A série que iremos relembrar hoje no Miolão me trouxe bons momentos e muita diversão durante minha infância – e aposto que fez o mesmo por muitos leitores do site. Lembro que todos os dias, eu chegava da escola, numa época em que eu era só um garotinho de oito ou nove anos vítima de bullying, largava minha lancheira do Cebolinha (ainda não era do Ash Ketchum) na cozinha e ia correndo ligar a TV, porque havia um programa que eu assistia religiosamente durante meu almoço.
“Blossom”, originalmente exibida pela NBC no exterior, foi um dos grandes sucessos da programação do SBT na década de 90 e por vezes retorna a programação do canal, mas sem muito impacto e com atenção quase nula. A sitcom traz um mote muito simples e uma personagem adorável no centro da ação: uma garota de quinze anos que empresta o nome a série, divide sua casa com dois irmãos e seu pai, todos um tanto amalucados, vive às voltas com sua melhor amiga e com diversos problemas típicos de sua idade, que vão desde as descobertas amorosas até as suas frequentes crises de identidade e pensamentos sobre quem deveria ser na vida.

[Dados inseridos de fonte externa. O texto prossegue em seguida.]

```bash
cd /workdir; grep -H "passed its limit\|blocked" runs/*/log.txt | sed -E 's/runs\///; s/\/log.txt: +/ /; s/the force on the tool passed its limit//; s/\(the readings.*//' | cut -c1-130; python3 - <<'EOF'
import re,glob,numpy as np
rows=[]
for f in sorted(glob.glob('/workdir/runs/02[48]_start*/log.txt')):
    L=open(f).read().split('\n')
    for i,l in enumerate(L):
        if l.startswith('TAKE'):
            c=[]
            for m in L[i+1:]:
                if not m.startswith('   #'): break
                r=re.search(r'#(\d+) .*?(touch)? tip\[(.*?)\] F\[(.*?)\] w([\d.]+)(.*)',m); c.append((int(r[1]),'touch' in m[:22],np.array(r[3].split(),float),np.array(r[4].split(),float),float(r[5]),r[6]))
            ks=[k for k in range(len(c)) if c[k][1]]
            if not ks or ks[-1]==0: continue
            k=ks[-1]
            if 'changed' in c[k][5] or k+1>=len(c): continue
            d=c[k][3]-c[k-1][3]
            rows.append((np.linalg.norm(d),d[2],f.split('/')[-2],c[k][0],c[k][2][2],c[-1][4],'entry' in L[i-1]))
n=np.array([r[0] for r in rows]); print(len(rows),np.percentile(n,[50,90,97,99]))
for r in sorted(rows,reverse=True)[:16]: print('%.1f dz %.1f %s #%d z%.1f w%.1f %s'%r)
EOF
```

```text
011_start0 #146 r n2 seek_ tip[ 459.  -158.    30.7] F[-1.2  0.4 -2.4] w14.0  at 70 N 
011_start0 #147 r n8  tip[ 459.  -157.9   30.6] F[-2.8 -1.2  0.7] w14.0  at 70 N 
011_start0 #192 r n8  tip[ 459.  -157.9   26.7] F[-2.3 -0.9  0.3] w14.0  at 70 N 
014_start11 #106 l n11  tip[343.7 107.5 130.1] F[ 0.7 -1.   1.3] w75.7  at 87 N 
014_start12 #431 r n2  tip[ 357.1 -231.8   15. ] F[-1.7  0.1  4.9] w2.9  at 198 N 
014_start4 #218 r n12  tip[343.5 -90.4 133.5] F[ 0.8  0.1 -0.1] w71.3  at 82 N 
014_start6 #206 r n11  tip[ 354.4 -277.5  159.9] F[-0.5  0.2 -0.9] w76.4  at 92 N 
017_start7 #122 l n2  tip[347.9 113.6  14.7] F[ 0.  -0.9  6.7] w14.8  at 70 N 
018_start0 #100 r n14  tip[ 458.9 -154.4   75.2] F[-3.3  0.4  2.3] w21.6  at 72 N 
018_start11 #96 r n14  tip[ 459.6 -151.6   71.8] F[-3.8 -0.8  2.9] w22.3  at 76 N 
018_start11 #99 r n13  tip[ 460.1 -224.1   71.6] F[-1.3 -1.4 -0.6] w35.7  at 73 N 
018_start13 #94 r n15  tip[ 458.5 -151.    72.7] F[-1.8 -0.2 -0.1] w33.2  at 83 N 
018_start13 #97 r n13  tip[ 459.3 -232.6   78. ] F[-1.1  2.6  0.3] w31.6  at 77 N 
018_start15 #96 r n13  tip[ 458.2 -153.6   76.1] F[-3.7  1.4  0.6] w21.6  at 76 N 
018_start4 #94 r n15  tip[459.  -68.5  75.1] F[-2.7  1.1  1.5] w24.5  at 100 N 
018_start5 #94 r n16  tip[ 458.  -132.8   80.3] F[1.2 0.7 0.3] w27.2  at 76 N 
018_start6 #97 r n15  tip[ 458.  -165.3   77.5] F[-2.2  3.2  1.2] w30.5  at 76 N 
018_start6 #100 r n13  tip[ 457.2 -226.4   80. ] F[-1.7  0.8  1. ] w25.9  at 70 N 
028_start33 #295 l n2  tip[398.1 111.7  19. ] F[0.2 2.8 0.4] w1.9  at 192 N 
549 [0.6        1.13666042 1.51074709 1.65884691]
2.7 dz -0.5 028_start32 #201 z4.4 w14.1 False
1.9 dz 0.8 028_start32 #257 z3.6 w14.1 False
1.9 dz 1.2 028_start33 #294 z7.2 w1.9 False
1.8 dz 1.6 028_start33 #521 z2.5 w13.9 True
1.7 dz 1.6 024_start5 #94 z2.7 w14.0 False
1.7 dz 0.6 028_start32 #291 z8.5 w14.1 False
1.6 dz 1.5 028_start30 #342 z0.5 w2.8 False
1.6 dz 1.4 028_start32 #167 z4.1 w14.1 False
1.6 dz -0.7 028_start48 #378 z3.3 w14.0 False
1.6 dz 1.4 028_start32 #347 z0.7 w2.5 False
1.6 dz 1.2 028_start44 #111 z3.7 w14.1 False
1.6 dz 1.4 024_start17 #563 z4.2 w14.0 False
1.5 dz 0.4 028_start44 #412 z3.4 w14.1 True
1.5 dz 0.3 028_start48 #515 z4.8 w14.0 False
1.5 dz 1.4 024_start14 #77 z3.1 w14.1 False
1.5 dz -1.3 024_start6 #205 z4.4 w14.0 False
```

O criador da série, Don Reo, produziu outros êxitos diversos. Pra citar alguns, destacamos “Brothers”, a conhecidíssima My Wife and Kids, ou se preferir, “Eu, a Patroa e As Crianças”, “Golden Girls” (conhecida por aqui pelo pavoroso nome de Super Gatas) e “Everybody Hates Chris”. Aliás, todas coincidentemente trazendo famílias memoráveis como protagonistas. “Blossom” não é diferente: é impossível não ser conquistado pelos personagens exagerados, mas ainda assim ternos, que conhecemos em seus episódios.
Vivida por Mayim Bialik a nossa heroína é o lado divertido de qualquer adolescente, com seus arroubos e sua curiosidade pelo mundo. Seus irmãos, Joey e Anthony (respectivamente, Joey Lawrence e Michael Stoyanov) formam um contraponto interessante. O primeiro, cheio dos bordões, vive com a cabeça em alfa, enquanto Tony não consegue relaxar. Seu pai, Nick (Ted Wass), é um músico frustrado e afetuoso que comanda a família de um jeito bem peculiar. E como esquecer Six (Jenna Von Ou), a amiga de Blossom que rouba a cena em diversos momentos e possui reais problemas com…er… “incontinência verbal”?
Esses personagens, juntos, conhecem outras diversas figuras pitorescas e passam por agruras que arrancam risos fáceis do espectador. Mais do que um retrato dos Russo – sobrenome da família de Blossom, que de tão sem noção torna-se semelhante à sua, ou a minha – e de uma mocinha que carrega ambições e vivacidade suficiente para realizá-las, “Blossom” consegue dialogar com diversos públicos: é divertida para crianças e adolescentes, e também oferece entretenimento despretensioso para as faixas etárias maiores. Prova disso é que, quem assistiu o programa quando era mais novo, ainda se diverte bastante ao rever um de seus episódios. É cômico e tocante na medida certa.
A sitcom durou cinco temporadas completas e é a cara do humor ingênuo produzido na década de 90. Hoje em dia, o elenco principal realiza pequenos trabalhos ou participações especiais, principalmente em séries de TV. Mayim “Blossom” Bialik, por exemplo, interpretou na terceira temporada de “The Big Bang Theory” Amy, um encontro arranjado pelos amigos de Sheldon para o geek mais adorado da TV. A personagem, inclusive, poderá voltar na quarta fase do seriado, que ainda não estreou. A moça, que passou anos afastada das telas, tem retornado gradativamente a esse cenário.
“Blossom” é uma produção simpática que merece ser revisitada por todos aqueles que tiveram a companhia dessa jovem nas suas tardes de semana e que, de uma forma ou outra, já se sentiram exatamente como ela. :)



















Ai, eu adorava Blossom, assistia todos os dias logo depois de chegar da escola, assim como o Renato.